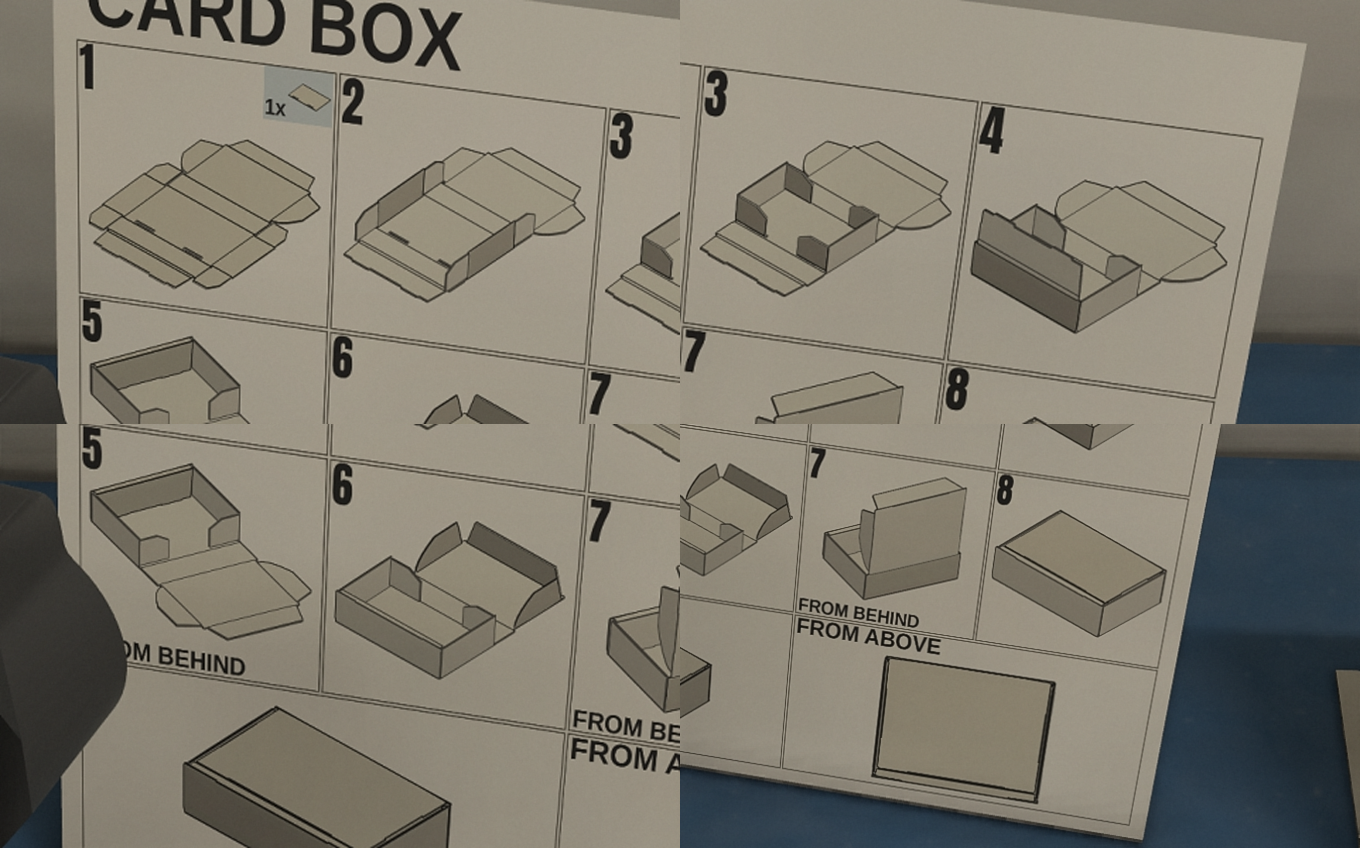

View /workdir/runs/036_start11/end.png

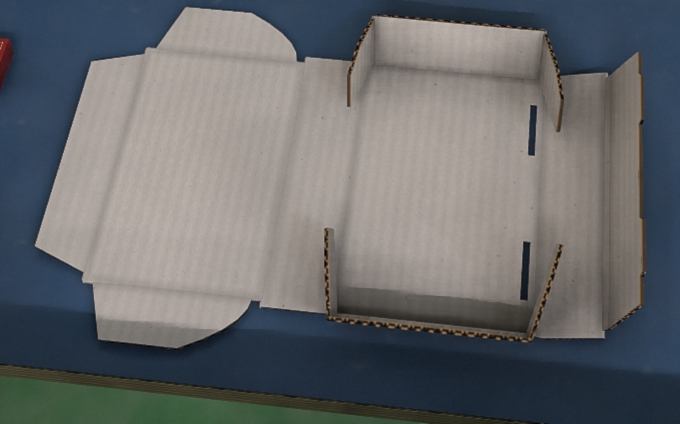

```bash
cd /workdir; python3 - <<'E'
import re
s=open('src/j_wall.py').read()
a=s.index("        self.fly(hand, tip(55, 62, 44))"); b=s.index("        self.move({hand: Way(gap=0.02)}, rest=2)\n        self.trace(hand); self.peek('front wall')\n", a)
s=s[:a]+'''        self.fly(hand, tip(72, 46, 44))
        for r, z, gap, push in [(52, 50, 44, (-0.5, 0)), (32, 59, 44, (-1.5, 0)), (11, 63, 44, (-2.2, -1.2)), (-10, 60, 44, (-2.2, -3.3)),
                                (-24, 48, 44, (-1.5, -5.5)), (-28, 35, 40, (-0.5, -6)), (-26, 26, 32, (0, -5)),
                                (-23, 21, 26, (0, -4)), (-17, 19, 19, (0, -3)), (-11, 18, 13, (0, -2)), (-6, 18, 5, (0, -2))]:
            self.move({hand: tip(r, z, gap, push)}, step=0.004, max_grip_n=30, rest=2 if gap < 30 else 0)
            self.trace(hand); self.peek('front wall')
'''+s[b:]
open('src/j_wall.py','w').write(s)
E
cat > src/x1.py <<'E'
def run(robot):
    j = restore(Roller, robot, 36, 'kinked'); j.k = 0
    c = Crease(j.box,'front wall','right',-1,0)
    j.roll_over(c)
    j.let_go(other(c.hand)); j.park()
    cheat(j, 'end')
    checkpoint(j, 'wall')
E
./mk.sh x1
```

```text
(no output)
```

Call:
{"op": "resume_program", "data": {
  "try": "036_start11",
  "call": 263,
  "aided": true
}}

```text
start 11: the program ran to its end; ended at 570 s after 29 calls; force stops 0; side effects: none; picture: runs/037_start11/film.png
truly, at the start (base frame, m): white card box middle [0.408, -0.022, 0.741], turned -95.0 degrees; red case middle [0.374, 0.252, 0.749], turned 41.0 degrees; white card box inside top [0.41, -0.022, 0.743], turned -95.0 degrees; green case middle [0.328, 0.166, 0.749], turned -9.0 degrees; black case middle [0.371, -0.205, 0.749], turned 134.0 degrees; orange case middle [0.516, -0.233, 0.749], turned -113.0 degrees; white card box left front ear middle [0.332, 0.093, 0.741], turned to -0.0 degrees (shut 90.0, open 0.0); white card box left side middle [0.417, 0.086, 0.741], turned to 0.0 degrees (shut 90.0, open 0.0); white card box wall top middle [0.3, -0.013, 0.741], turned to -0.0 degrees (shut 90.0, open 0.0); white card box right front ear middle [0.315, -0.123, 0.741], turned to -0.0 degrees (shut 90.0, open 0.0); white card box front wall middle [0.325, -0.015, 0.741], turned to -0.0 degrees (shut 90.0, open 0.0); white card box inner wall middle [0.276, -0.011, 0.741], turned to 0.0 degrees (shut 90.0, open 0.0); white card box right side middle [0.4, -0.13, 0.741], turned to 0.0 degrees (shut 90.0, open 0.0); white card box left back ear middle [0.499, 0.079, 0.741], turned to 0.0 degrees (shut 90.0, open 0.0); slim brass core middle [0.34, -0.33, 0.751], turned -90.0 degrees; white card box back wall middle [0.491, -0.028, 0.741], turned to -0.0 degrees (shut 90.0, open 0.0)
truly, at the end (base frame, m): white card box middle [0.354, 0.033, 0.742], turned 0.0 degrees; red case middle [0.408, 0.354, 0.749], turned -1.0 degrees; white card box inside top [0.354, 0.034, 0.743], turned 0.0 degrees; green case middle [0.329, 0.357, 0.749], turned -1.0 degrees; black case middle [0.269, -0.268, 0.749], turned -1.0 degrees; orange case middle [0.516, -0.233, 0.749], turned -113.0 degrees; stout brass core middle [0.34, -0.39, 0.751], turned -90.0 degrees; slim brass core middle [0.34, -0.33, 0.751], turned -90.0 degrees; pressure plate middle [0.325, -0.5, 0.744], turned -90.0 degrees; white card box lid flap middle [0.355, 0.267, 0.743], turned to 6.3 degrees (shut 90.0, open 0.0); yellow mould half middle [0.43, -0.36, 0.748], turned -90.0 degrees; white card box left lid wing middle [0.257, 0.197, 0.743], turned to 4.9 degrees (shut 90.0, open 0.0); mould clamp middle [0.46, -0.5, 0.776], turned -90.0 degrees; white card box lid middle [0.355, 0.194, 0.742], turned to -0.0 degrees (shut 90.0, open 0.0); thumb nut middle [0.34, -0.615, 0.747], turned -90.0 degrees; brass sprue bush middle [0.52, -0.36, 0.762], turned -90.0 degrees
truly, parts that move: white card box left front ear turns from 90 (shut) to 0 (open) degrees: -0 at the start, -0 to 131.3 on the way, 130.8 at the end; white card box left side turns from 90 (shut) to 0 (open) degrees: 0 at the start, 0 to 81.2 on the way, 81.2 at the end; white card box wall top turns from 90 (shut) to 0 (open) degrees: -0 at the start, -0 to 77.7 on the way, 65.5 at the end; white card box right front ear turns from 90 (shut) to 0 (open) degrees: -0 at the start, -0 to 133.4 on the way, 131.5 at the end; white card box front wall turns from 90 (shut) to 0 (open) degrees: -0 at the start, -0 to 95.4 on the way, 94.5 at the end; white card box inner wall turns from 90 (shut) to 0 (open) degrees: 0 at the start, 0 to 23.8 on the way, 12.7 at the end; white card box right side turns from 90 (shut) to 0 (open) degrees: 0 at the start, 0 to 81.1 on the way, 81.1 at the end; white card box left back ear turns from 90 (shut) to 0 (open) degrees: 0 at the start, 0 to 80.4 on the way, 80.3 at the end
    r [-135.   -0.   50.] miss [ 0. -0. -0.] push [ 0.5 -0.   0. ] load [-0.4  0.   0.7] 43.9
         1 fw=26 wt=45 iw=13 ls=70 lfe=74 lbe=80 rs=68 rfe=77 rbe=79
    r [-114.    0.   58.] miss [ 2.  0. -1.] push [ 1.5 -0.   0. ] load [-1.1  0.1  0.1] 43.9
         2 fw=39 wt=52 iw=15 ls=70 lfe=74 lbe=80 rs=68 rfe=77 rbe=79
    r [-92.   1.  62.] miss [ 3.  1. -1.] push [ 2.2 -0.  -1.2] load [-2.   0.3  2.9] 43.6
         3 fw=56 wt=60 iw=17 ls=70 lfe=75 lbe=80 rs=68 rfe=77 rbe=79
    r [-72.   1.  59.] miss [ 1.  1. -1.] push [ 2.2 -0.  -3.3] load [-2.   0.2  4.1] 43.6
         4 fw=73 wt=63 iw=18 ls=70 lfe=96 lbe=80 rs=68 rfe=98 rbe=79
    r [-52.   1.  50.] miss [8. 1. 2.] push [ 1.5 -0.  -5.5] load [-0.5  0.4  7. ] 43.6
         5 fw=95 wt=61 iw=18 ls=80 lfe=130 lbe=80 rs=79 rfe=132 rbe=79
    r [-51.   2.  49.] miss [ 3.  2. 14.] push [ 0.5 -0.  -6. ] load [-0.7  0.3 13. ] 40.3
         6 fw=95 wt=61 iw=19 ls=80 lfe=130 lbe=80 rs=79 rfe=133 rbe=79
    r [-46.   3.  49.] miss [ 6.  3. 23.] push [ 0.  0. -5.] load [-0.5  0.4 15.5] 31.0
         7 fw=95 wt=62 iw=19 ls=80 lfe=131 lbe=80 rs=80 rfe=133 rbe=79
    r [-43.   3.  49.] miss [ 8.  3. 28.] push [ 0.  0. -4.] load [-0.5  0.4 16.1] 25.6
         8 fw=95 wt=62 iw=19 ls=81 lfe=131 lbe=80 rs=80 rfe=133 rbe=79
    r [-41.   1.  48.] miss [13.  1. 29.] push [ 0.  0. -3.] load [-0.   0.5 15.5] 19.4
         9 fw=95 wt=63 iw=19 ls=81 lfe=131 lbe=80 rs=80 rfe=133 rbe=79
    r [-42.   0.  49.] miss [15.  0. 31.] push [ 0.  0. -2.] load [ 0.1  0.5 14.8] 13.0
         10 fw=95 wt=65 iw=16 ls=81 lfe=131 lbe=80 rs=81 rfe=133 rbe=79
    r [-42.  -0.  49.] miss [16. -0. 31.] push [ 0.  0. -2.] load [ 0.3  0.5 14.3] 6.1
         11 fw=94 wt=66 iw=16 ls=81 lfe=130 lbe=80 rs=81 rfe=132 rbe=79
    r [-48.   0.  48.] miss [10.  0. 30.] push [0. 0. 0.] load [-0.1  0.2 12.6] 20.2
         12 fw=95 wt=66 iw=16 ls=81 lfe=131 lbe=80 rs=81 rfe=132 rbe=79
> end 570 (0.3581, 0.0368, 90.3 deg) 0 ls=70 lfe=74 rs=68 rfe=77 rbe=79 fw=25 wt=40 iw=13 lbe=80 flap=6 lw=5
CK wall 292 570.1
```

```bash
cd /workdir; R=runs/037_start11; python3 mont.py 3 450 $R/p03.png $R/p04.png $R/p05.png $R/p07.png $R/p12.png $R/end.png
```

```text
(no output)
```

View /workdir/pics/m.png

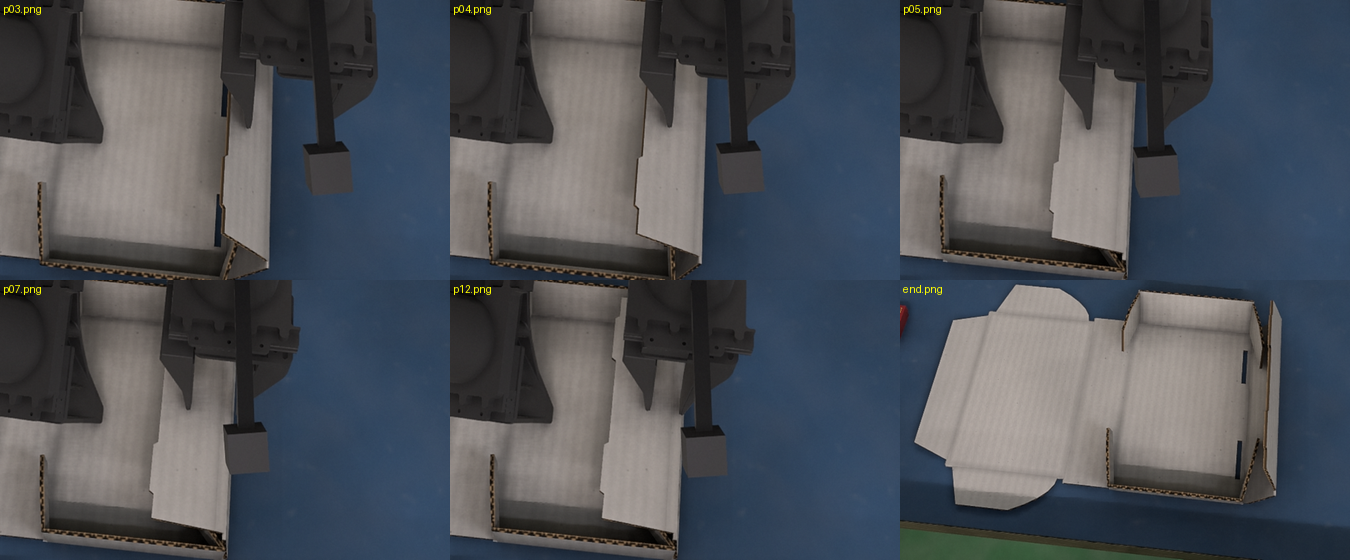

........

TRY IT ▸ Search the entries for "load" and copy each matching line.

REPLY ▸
    r [-135.   -0.   50.] miss [ 0. -0. -0.] push [ 0.5 -0.   0. ] load [-0.4  0.   0.7] 43.9
    r [-114.    0.   58.] miss [ 2.  0. -1.] push [ 1.5 -0.   0. ] load [-1.1  0.1  0.1] 43.9
    r [-92.   1.  62.] miss [ 3.  1. -1.] push [ 2.2 -0.  -1.2] load [-2.   0.3  2.9] 43.6
    r [-72.   1.  59.] miss [ 1.  1. -1.] push [ 2.2 -0.  -3.3] load [-2.   0.2  4.1] 43.6
    r [-52.   1.  50.] miss [8. 1. 2.] push [ 1.5 -0.  -5.5] load [-0.5  0.4  7. ] 43.6
    r [-51.   2.  49.] miss [ 3.  2. 14.] push [ 0.5 -0.  -6. ] load [-0.7  0.3 13. ] 40.3
    r [-46.   3.  49.] miss [ 6.  3. 23.] push [ 0.  0. -5.] load [-0.5  0.4 15.5] 31.0
    r [-43.   3.  49.] miss [ 8.  3. 28.] push [ 0.  0. -4.] load [-0.5  0.4 16.1] 25.6
    r [-41.   1.  48.] miss [13.  1. 29.] push [ 0.  0. -3.] load [-0.   0.5 15.5] 19.4
    r [-42.   0.  49.] miss [15.  0. 31.] push [ 0.  0. -2.] load [ 0.1  0.5 14.8] 13.0
    r [-42.  -0.  49.] miss [16. -0. 31.] push [ 0.  0. -2.] load [ 0.3  0.5 14.3] 6.1
    r [-48.   0.  48.] miss [10.  0. 30.] push [0. 0. 0.] load [-0.1  0.2 12.6] 20.2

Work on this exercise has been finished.